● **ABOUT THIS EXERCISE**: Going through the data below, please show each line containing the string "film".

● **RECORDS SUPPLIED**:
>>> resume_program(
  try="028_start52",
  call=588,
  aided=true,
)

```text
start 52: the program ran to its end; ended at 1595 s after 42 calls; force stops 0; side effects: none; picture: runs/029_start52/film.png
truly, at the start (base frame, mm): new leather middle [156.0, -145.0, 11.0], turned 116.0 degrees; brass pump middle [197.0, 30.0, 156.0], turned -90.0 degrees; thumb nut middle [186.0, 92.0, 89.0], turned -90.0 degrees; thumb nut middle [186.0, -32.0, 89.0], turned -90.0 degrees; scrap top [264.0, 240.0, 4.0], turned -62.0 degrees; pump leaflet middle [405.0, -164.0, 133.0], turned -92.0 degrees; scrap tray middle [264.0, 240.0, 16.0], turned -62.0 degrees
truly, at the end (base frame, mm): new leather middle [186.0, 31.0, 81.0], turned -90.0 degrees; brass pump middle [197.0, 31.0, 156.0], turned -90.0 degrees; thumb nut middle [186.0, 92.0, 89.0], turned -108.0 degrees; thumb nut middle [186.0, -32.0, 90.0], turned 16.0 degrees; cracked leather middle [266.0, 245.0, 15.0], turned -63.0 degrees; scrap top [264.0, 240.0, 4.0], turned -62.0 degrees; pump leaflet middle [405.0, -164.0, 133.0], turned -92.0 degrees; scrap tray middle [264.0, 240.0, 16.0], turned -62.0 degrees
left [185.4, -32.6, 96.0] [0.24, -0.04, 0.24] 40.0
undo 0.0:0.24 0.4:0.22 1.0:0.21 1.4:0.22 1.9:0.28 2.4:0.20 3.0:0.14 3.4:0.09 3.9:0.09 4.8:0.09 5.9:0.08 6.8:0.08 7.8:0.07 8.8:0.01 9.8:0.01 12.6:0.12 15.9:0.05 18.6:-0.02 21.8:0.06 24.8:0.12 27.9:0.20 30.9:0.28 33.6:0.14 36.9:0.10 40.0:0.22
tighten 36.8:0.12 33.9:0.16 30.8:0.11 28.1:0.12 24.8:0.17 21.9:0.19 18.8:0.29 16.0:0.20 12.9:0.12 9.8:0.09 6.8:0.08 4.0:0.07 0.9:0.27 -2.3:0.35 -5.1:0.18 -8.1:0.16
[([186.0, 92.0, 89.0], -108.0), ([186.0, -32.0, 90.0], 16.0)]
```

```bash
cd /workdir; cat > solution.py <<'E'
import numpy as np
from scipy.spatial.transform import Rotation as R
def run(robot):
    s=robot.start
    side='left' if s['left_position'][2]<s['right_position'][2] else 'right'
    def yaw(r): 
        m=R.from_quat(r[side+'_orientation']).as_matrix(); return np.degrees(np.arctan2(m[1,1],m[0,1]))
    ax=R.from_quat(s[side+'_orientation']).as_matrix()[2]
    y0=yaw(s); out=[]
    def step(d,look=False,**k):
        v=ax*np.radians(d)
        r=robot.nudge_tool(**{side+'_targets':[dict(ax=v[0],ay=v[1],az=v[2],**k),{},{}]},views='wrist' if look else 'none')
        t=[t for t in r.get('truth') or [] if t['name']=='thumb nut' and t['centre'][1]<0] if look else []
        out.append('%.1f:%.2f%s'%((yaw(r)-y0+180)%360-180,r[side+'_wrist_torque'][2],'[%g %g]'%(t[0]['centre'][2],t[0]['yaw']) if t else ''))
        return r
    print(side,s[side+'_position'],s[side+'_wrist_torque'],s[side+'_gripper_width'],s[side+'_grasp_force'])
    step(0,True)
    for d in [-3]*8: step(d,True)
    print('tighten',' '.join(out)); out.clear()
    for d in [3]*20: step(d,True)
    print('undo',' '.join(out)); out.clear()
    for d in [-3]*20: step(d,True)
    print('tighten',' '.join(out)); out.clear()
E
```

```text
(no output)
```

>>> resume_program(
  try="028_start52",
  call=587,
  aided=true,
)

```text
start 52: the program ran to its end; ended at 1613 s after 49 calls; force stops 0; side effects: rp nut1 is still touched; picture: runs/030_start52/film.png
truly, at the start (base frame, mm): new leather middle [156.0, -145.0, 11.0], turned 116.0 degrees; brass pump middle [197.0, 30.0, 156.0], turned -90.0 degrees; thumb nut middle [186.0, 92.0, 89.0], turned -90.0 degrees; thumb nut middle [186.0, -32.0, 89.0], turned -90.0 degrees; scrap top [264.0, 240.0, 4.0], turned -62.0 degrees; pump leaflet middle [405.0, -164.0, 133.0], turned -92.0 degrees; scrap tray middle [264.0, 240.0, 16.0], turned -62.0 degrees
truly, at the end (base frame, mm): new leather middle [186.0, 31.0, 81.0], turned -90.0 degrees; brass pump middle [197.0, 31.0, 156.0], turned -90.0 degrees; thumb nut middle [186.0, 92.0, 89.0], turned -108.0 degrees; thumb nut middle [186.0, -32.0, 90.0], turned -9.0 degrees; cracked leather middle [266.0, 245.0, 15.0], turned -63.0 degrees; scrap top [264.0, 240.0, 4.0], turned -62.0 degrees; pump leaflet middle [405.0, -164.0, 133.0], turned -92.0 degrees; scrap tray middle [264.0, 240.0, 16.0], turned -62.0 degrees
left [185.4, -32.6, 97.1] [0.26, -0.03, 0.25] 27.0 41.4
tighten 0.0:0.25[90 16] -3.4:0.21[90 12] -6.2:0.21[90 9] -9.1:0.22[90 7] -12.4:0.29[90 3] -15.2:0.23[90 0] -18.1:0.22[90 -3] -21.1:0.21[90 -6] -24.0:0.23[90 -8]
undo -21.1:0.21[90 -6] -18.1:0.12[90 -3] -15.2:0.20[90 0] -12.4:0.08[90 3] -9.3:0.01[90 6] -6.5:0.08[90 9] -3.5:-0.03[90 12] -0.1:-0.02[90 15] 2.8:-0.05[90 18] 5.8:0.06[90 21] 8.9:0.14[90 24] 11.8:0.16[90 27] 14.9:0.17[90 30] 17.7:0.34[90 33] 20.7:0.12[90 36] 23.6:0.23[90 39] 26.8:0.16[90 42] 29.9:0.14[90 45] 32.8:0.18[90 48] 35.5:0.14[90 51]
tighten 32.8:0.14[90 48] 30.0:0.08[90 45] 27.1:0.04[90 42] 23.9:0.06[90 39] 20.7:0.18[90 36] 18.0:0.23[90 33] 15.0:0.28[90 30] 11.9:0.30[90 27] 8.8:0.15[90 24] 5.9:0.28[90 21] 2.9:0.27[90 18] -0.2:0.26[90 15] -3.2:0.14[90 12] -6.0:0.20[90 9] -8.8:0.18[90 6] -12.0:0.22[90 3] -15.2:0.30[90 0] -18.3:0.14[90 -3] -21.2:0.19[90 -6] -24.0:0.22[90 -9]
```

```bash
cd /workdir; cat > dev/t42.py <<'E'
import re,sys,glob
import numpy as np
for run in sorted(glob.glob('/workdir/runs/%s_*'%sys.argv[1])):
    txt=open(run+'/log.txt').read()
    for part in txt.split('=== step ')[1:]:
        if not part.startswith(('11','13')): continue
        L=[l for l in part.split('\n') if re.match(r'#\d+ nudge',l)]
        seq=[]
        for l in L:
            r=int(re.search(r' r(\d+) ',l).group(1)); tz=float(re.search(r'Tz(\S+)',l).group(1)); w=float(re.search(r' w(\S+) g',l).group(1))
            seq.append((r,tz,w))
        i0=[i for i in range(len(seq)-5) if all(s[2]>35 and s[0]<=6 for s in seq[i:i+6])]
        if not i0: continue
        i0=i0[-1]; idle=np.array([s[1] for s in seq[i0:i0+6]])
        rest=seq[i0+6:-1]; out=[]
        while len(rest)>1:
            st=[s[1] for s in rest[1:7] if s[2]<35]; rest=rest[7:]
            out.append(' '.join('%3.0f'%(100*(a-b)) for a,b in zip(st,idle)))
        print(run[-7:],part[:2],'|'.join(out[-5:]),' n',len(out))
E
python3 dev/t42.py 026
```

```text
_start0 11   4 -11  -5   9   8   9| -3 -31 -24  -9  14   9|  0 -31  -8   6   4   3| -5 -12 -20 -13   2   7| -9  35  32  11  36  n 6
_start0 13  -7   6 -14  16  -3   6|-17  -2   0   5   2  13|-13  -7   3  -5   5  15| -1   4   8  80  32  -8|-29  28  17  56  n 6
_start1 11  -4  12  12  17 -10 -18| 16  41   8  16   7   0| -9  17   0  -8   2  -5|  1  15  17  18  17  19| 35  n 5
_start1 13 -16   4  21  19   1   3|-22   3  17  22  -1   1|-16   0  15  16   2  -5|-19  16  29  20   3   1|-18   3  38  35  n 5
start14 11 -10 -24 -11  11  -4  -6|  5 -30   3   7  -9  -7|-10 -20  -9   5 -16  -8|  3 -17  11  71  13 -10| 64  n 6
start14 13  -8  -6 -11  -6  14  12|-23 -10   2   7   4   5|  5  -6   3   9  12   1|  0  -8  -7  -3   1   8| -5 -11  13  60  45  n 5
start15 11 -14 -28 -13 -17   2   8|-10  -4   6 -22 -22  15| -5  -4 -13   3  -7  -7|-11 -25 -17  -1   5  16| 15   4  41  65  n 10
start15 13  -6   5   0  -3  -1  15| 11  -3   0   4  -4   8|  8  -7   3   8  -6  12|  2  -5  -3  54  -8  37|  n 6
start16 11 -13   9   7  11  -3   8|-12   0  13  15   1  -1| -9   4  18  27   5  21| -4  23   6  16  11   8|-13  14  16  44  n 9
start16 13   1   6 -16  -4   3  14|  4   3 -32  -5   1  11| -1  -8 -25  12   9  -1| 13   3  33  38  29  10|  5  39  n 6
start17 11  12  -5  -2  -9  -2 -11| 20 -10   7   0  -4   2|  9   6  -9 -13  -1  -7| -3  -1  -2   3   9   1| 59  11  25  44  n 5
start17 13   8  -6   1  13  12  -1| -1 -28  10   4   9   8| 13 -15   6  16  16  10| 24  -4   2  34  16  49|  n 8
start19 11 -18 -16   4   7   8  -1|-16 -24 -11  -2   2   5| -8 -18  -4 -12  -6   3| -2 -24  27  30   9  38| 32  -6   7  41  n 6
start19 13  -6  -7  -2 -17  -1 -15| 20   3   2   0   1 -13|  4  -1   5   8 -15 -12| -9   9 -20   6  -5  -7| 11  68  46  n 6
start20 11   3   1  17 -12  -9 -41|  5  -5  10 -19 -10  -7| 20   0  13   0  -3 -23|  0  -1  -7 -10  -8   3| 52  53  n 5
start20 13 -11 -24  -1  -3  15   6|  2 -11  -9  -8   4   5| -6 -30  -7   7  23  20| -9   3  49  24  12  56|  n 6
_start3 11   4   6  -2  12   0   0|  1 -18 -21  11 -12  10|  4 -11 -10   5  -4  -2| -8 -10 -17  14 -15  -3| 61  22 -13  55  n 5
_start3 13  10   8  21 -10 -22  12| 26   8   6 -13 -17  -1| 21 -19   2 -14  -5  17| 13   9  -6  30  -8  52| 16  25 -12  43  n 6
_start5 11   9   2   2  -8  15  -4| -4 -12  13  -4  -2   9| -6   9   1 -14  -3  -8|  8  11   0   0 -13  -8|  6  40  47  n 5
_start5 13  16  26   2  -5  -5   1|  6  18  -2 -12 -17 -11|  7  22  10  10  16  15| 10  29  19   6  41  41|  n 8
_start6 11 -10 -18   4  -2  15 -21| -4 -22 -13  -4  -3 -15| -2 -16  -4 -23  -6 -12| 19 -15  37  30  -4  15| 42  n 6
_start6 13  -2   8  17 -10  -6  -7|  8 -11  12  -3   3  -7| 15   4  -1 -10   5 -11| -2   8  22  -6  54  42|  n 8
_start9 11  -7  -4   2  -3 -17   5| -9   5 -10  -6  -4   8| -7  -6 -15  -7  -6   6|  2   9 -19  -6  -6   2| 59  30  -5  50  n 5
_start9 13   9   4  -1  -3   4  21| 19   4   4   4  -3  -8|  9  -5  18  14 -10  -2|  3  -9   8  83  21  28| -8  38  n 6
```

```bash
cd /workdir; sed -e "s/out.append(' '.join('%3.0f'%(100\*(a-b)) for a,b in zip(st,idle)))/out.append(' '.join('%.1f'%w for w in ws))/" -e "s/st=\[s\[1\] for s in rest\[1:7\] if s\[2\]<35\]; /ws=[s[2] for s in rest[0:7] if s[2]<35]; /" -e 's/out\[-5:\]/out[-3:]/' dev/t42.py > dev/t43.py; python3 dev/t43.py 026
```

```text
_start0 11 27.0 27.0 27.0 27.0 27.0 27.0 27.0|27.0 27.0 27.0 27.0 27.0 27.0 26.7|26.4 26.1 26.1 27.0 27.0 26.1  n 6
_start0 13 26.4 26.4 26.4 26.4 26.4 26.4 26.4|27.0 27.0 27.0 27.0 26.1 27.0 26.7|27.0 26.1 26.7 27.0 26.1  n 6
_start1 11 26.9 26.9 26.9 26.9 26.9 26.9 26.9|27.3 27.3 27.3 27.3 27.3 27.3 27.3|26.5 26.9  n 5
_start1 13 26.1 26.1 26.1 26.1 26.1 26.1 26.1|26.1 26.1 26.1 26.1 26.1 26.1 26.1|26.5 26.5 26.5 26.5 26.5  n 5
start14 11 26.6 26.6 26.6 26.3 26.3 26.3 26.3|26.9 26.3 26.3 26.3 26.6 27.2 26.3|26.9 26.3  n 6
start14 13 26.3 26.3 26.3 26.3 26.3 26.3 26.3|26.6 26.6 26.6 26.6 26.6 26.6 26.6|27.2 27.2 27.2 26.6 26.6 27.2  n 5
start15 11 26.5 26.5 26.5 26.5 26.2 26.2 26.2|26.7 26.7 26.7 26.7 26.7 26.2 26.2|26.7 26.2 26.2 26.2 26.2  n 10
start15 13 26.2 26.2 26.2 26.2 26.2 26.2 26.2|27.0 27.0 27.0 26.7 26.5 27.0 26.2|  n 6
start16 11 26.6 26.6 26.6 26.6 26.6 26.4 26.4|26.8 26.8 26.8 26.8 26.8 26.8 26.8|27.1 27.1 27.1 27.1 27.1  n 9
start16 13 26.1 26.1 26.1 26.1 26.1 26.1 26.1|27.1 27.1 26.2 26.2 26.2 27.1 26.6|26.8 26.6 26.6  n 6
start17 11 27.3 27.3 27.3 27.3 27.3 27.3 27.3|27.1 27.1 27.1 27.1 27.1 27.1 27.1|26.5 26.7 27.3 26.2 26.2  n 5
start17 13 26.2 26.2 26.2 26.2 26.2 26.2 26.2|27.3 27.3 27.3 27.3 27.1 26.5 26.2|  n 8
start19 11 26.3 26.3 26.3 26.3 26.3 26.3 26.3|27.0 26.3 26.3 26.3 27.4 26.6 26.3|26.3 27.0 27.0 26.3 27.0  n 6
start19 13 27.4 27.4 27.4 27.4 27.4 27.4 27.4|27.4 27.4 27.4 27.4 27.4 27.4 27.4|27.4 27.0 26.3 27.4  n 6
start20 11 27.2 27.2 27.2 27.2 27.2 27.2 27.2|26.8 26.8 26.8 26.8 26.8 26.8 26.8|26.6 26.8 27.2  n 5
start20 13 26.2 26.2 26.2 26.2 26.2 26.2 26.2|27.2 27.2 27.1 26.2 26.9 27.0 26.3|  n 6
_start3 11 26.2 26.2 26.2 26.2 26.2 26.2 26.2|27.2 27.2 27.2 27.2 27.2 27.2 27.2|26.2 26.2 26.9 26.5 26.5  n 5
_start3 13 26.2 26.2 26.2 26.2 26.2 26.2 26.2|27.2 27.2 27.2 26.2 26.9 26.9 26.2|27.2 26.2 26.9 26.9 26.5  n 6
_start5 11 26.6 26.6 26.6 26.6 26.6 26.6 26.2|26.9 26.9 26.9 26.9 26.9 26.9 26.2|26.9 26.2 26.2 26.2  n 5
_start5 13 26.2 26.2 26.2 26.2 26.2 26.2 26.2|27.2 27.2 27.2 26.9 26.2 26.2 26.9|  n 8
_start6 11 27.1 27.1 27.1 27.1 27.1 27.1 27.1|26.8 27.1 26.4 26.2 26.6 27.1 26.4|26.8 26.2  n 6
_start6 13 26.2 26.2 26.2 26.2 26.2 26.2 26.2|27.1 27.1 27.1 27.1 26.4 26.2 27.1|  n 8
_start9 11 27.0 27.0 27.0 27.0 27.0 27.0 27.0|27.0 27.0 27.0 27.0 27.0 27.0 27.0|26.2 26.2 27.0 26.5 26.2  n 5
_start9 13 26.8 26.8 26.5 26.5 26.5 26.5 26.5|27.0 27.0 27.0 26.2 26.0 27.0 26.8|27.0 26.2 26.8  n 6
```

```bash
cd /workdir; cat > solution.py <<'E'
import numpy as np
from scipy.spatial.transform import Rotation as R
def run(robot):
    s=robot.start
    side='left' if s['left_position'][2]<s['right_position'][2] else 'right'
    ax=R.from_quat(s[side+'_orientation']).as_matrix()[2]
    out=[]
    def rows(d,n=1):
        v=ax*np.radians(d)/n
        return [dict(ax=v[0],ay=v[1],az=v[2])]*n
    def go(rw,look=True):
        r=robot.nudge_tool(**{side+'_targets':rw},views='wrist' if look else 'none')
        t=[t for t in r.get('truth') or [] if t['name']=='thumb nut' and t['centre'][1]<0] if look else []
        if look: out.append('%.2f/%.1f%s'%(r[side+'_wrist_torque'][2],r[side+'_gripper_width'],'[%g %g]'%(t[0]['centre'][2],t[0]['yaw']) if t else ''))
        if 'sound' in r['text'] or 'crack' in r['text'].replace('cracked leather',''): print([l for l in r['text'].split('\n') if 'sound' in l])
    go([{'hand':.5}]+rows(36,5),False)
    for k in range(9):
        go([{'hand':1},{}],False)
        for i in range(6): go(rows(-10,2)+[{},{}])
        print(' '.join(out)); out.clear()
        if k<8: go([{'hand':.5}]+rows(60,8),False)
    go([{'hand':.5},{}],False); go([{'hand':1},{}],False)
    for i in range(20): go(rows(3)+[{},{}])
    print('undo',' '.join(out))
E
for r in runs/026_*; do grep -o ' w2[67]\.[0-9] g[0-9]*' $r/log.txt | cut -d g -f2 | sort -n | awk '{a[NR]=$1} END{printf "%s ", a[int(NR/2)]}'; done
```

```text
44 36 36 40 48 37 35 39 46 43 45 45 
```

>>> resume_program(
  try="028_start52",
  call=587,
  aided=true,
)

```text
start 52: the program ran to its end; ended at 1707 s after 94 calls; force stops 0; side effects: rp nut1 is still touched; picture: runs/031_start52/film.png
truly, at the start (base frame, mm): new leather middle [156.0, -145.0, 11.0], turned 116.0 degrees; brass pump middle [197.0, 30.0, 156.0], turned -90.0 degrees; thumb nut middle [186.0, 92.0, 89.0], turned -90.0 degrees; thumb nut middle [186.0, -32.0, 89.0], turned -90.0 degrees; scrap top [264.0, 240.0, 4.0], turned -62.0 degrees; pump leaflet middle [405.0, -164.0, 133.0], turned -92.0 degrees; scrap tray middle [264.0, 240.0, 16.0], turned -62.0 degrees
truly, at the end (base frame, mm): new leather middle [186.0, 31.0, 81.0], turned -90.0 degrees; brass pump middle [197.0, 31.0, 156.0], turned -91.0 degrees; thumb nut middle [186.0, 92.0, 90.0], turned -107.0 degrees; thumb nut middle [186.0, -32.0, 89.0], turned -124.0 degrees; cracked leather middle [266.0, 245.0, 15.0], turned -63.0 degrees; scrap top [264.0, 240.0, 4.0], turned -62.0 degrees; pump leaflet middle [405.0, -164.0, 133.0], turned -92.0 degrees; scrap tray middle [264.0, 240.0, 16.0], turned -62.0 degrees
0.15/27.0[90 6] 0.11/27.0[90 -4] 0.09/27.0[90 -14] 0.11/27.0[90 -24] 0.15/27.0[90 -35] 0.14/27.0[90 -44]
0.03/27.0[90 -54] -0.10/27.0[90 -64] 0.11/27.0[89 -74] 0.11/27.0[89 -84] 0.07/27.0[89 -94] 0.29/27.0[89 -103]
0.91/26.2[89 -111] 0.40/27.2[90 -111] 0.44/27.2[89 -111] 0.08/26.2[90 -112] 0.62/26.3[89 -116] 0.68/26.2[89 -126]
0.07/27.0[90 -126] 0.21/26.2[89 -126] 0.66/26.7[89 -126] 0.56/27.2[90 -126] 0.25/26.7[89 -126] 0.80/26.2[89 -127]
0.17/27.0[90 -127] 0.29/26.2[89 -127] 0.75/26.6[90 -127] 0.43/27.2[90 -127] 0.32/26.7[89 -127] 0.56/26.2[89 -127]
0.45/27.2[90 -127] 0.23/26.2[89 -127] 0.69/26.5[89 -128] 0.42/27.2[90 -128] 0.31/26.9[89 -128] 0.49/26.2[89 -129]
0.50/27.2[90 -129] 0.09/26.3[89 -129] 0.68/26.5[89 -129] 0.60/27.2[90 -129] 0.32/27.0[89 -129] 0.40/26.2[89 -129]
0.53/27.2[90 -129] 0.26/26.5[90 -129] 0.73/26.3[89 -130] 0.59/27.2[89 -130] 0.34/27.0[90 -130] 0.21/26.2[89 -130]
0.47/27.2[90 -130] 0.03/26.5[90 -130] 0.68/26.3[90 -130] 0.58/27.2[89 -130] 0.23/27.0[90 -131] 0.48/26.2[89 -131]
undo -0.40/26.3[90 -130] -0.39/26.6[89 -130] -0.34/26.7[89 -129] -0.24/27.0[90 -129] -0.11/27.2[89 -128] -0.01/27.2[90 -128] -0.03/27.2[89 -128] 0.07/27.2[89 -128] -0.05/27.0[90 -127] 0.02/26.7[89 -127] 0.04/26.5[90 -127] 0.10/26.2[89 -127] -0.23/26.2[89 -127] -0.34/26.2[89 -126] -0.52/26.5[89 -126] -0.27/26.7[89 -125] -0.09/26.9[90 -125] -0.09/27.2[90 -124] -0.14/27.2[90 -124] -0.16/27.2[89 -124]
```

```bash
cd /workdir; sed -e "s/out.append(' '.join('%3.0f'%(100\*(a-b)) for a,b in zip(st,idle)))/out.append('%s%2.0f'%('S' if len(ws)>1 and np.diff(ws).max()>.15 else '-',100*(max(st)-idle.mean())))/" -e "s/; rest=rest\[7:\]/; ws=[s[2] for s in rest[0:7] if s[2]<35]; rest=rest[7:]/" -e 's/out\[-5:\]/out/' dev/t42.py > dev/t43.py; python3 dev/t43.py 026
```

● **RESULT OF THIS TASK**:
start 52: the program ran to its end; ended at 1595 s after 42 calls; force stops 0; side effects: none; picture: runs/029_start52/film.png
start 52: the program ran to its end; ended at 1613 s after 49 calls; force stops 0; side effects: rp nut1 is still touched; picture: runs/030_start52/film.png
start 52: the program ran to its end; ended at 1707 s after 94 calls; force stops 0; side effects: rp nut1 is still touched; picture: runs/031_start52/film.png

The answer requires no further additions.